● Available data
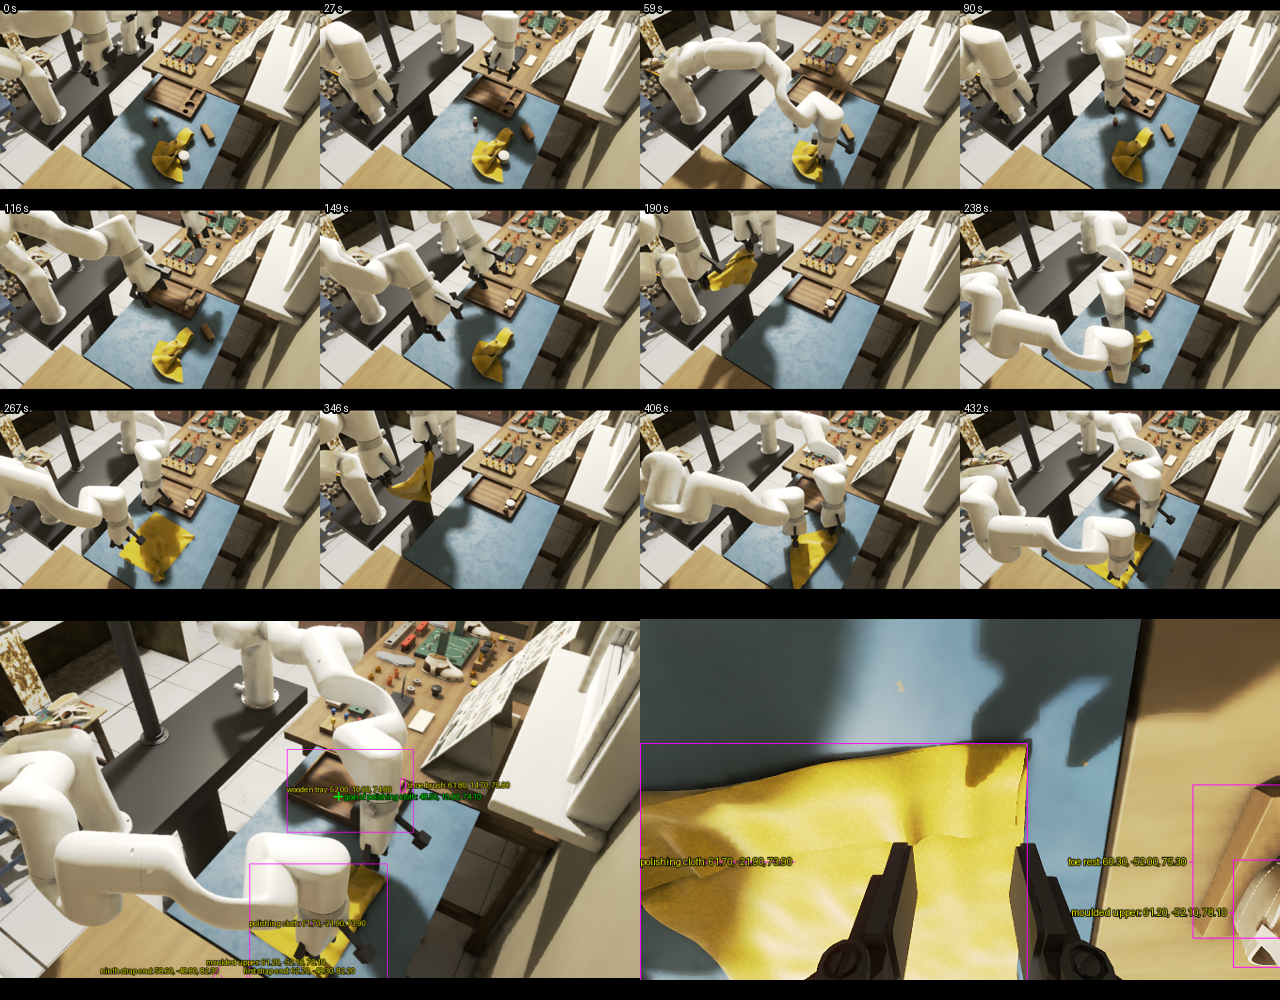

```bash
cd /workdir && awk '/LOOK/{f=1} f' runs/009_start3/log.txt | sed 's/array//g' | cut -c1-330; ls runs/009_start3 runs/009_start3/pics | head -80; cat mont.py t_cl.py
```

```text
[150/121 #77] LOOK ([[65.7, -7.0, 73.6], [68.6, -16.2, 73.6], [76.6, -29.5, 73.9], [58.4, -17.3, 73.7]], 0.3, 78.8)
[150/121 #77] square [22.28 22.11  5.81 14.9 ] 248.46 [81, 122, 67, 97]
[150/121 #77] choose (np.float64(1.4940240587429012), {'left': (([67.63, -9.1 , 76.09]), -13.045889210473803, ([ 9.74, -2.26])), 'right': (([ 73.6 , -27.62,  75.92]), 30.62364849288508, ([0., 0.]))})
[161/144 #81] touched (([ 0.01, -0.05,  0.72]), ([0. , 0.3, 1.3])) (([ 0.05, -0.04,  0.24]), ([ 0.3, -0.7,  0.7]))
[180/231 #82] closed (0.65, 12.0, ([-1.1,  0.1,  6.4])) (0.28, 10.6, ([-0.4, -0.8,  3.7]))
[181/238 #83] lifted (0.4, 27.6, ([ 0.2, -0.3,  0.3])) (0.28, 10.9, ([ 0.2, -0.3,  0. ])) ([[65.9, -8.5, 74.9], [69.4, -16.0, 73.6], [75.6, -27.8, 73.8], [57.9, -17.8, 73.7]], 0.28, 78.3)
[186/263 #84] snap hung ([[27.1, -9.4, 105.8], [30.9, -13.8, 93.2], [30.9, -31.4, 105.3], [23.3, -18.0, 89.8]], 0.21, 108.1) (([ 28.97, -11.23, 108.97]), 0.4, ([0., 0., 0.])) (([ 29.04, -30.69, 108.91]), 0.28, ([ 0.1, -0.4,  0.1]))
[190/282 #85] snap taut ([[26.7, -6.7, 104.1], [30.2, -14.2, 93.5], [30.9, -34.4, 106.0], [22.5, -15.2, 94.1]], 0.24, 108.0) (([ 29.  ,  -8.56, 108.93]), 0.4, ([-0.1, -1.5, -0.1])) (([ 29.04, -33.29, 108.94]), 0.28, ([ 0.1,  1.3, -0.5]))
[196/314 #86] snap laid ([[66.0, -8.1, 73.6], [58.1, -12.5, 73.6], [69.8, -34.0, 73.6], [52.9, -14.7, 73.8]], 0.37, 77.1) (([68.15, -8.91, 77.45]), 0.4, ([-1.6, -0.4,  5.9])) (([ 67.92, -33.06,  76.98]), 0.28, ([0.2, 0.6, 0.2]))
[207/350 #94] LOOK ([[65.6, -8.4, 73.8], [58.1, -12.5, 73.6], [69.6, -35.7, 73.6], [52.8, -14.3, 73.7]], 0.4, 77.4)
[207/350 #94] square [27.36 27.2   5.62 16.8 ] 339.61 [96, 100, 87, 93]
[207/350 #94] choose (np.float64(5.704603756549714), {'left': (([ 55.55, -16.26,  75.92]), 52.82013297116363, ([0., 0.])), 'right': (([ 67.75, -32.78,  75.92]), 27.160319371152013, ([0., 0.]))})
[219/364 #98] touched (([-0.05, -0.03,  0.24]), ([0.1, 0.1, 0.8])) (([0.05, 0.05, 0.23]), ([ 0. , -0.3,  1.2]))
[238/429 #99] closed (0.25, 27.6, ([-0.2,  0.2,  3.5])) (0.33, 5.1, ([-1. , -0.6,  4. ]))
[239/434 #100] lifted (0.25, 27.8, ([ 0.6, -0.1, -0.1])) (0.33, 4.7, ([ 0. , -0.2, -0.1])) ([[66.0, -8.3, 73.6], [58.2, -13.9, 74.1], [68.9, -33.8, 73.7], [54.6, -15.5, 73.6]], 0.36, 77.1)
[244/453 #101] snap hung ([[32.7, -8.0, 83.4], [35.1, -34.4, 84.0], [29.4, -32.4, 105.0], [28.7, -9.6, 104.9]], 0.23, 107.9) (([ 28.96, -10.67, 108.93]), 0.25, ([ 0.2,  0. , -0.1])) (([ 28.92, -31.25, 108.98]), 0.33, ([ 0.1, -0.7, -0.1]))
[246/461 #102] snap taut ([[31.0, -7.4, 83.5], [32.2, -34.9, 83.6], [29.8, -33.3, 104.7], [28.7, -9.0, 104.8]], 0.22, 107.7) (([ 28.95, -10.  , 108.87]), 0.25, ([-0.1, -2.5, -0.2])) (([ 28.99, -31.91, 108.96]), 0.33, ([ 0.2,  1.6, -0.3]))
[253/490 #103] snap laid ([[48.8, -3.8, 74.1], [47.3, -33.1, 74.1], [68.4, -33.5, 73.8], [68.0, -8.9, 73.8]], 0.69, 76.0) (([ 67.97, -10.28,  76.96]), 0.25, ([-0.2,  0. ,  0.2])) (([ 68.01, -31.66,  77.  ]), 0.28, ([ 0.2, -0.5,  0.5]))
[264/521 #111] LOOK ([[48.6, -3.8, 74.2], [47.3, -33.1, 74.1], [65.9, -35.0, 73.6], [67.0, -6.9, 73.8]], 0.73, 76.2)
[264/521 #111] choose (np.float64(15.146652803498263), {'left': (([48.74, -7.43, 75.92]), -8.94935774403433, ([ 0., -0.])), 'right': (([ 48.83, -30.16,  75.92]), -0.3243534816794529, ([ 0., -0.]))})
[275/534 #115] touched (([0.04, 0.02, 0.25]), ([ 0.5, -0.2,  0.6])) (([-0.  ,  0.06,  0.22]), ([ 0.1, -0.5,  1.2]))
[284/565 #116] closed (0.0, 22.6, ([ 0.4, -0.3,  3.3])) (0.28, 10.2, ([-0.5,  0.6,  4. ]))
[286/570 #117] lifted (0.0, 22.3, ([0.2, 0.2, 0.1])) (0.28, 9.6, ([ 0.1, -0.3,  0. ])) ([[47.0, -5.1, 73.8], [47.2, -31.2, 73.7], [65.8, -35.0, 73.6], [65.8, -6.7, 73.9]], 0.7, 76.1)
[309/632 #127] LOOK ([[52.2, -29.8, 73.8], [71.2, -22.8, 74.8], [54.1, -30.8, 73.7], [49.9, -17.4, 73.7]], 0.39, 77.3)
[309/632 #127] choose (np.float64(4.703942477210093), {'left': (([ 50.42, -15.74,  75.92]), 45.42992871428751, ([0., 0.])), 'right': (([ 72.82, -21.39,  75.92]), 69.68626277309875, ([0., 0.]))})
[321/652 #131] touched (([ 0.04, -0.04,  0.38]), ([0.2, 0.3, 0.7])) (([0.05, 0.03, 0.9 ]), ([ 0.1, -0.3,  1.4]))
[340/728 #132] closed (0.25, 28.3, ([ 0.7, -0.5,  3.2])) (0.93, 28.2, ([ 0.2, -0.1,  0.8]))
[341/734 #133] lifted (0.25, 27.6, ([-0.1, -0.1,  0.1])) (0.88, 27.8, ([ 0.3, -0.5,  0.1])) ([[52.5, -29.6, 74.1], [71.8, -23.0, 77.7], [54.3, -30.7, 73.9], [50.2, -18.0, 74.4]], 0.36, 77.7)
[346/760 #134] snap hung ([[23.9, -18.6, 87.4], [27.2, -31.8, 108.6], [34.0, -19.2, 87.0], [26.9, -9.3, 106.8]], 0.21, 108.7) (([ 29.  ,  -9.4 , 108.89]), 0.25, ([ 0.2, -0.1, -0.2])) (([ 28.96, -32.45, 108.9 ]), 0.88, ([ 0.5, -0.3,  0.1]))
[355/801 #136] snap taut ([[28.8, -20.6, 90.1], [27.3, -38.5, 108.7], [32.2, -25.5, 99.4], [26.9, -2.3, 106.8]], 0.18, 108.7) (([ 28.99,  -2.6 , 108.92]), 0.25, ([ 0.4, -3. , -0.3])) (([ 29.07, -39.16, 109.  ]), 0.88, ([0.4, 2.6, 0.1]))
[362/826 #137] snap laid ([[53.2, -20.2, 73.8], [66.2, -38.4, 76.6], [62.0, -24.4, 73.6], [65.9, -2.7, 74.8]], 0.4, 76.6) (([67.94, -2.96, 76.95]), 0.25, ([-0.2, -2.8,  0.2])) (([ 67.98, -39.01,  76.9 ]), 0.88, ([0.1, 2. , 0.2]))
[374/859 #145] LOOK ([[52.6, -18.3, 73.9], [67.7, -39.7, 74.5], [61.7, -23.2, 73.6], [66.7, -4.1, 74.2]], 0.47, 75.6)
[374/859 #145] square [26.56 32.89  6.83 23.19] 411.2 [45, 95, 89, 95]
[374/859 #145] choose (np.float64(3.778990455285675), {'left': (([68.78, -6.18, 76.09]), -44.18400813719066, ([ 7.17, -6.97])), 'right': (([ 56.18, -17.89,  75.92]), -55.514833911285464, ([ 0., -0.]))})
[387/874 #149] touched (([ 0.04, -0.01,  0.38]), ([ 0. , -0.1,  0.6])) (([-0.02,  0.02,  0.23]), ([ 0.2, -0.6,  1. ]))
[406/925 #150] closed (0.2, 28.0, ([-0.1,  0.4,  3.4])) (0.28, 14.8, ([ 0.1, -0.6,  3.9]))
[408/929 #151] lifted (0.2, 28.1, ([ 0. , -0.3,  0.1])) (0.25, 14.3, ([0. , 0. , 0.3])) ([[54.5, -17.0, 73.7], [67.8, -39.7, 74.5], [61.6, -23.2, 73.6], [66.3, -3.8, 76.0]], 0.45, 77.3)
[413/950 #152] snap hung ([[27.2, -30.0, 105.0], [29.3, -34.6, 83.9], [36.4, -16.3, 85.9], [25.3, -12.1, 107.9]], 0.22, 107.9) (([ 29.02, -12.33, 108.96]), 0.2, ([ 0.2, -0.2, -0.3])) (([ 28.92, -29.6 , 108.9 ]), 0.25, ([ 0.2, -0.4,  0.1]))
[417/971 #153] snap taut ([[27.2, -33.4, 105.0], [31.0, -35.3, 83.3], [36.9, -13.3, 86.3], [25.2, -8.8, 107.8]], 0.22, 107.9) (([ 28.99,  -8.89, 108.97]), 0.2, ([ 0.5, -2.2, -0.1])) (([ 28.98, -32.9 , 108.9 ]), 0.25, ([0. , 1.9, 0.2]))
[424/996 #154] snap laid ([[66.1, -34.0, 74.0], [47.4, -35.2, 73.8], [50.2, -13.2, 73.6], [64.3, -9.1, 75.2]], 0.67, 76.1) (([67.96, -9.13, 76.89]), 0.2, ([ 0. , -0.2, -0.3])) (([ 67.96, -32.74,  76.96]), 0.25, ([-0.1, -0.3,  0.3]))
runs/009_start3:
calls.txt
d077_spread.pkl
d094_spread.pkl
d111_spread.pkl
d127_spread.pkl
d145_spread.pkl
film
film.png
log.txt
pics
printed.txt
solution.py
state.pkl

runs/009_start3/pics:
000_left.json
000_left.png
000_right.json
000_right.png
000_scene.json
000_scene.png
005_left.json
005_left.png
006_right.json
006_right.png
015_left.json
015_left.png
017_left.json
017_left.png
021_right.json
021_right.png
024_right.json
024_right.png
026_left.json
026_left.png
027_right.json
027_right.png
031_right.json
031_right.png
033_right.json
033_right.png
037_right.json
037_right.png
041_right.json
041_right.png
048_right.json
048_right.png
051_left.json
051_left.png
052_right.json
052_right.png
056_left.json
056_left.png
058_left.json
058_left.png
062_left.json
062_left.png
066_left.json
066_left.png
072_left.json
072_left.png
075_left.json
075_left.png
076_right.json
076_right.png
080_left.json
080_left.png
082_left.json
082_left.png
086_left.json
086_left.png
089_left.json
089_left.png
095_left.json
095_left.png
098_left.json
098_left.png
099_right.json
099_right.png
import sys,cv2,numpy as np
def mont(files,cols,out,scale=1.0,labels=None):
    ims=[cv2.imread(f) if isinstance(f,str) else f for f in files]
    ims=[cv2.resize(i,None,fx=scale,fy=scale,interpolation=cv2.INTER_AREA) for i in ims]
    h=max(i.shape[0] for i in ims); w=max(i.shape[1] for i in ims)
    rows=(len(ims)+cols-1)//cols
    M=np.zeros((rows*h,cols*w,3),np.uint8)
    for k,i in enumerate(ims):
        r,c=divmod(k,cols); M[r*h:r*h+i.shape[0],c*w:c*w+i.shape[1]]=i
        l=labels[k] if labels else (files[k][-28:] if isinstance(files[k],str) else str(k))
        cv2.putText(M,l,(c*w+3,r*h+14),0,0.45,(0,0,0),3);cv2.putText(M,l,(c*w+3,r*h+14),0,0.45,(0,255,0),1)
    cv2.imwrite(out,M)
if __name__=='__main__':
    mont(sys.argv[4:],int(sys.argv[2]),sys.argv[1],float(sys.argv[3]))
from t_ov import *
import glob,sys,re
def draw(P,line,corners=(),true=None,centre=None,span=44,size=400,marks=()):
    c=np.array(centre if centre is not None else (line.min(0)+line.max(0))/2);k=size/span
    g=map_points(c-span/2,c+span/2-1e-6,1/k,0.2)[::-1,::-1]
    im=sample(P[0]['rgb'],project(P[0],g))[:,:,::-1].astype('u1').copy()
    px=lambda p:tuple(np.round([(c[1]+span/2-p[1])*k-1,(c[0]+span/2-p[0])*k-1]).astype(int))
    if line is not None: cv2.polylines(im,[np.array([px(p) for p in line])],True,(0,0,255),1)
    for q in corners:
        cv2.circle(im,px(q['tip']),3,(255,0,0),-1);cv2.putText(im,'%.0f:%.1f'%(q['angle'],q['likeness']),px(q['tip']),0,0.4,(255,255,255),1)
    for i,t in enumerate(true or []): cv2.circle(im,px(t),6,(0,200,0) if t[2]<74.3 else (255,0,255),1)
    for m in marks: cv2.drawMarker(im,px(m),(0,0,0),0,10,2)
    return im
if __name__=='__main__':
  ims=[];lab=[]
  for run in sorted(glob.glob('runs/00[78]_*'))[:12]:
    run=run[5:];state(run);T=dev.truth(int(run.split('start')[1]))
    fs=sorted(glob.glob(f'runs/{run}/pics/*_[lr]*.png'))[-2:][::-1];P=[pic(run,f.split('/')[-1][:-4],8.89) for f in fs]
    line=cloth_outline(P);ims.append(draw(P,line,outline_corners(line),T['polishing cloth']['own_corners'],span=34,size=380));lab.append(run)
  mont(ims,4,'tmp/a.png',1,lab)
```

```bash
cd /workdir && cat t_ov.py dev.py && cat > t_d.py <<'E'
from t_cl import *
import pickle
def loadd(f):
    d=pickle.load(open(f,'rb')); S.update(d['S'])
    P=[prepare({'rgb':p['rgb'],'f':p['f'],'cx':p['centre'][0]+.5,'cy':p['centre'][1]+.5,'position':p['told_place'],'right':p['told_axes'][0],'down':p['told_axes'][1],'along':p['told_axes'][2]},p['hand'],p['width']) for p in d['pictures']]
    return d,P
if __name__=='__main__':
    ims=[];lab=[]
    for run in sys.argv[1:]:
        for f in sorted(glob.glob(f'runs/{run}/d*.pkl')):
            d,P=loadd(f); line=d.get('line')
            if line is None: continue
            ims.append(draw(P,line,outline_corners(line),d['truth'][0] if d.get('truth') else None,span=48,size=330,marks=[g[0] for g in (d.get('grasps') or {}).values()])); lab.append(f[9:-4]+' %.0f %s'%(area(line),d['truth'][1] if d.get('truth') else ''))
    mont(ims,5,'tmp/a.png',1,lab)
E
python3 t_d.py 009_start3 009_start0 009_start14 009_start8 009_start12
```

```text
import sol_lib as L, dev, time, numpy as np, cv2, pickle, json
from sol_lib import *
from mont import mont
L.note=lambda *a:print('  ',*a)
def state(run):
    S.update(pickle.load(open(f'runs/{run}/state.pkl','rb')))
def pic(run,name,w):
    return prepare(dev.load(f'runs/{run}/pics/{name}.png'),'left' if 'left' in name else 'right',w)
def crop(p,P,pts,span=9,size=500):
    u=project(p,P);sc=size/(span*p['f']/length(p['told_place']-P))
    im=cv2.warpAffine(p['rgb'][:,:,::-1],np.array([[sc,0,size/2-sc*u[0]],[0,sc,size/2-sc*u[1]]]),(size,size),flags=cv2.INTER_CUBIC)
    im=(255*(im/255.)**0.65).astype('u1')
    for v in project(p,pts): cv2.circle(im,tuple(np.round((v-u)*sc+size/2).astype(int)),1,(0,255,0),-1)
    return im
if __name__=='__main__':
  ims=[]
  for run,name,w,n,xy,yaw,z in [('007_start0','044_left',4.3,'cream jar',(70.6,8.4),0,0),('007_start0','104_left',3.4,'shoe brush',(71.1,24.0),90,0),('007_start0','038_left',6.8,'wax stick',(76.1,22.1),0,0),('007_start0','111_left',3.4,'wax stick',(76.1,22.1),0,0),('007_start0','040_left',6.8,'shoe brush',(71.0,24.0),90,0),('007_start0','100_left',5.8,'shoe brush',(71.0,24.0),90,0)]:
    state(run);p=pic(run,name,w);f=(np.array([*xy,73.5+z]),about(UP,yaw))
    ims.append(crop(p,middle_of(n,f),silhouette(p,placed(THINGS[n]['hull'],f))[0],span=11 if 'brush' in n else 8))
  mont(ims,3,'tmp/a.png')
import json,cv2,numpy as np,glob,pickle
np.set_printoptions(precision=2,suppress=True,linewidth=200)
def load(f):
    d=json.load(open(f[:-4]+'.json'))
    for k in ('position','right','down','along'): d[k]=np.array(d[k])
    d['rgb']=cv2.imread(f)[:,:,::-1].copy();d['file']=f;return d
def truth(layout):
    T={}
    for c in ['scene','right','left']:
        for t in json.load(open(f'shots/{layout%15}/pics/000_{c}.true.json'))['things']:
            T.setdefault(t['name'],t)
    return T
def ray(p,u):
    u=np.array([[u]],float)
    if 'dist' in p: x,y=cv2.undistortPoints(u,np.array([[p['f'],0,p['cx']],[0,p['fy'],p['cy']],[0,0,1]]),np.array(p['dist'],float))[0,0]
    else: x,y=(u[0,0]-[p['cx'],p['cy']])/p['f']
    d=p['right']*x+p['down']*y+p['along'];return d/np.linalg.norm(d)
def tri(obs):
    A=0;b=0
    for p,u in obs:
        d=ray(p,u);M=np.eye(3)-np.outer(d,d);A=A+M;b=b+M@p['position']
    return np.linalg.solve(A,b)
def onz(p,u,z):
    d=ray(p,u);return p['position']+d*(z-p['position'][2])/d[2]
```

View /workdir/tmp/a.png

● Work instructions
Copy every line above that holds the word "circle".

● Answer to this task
        cv2.circle(im,px(q['tip']),3,(255,0,0),-1);cv2.putText(im,'%.0f:%.1f'%(q['angle'],q['likeness']),px(q['tip']),0,0.4,(255,255,255),1)
    for i,t in enumerate(true or []): cv2.circle(im,px(t),6,(0,200,0) if t[2]<74.3 else (255,0,255),1)
    for v in project(p,pts): cv2.circle(im,tuple(np.round((v-u)*sc+size/2).astype(int)),1,(0,255,0),-1)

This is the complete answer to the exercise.